Moving back to ERAS, the program emphasizes optimal return to normal function after surgery, with good functional quality and well-being (rather than just speed of recovery or discharge). It uses a multidisciplinary team approach, with focus on metabolic stress reduction, and promotion of rapid return to optimal function. It promotes normoglycemia and prevents insulin resistance by allowing high carbohydrate drinks up to 2 hours prior to surgery, with early resumption of diet immediately thereafter. Analgesia management should avoid the use of opioids that delay bowel activity, and use other options such as lidocaine drip or TAP (Transversus Abdominis Percutaneous regional block) Other elements are more familiar to most Filipino surgeons, such as early ambulation, deep breathing exercises, mouth washes, early removal of foley catheters, goal directed IV fluid management to prevent both over and under hydration, oxygen supplementation, DVT prophylaxis, etc.. What ERAS does is to combine and synchronize all these various elements to promote earlier functional recovery and reduce the metabolic stress response.

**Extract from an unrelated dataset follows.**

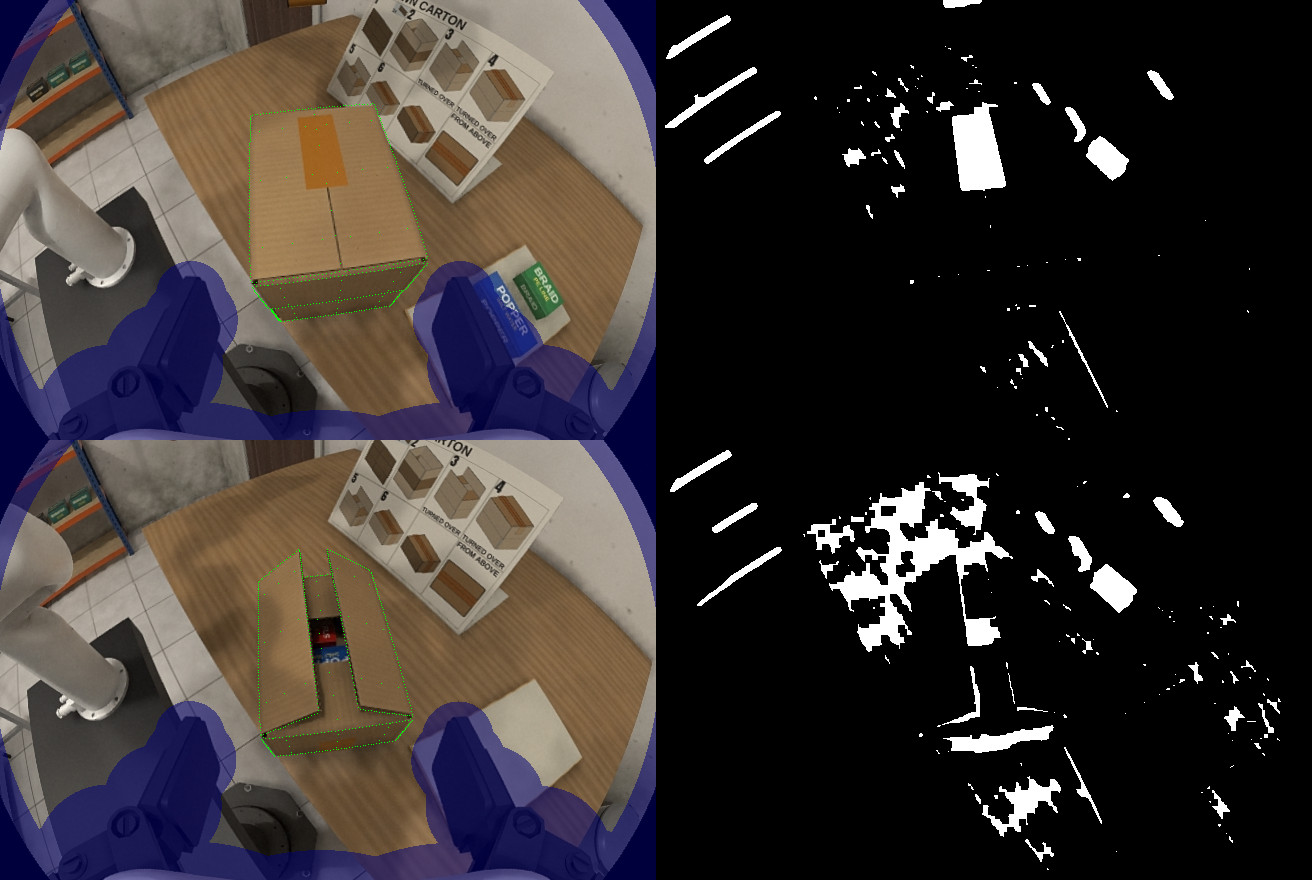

NSQIP promotes the same concept, but provides a sophisticated data base to evaluate outcomes. Furthermore, the database not just focuses on colorectal patients, but also on other disciplines, such as vascular, hepatobiliary, breast, neurosurgery, head and neck, bariatric, and gynecologic surgery, among others. In that senses, NSQIP allows the development of multiple enhanced recovery programs across various disciplines. Finally, because NSQIP is a national database involving more than 500 US and foreign hospitals, it also provides individual users (whether hospital or surgeon) meaningful statistical feedback, and consequently the ability to benchmark against the national/international mean, or against the performance of other like-practitioners.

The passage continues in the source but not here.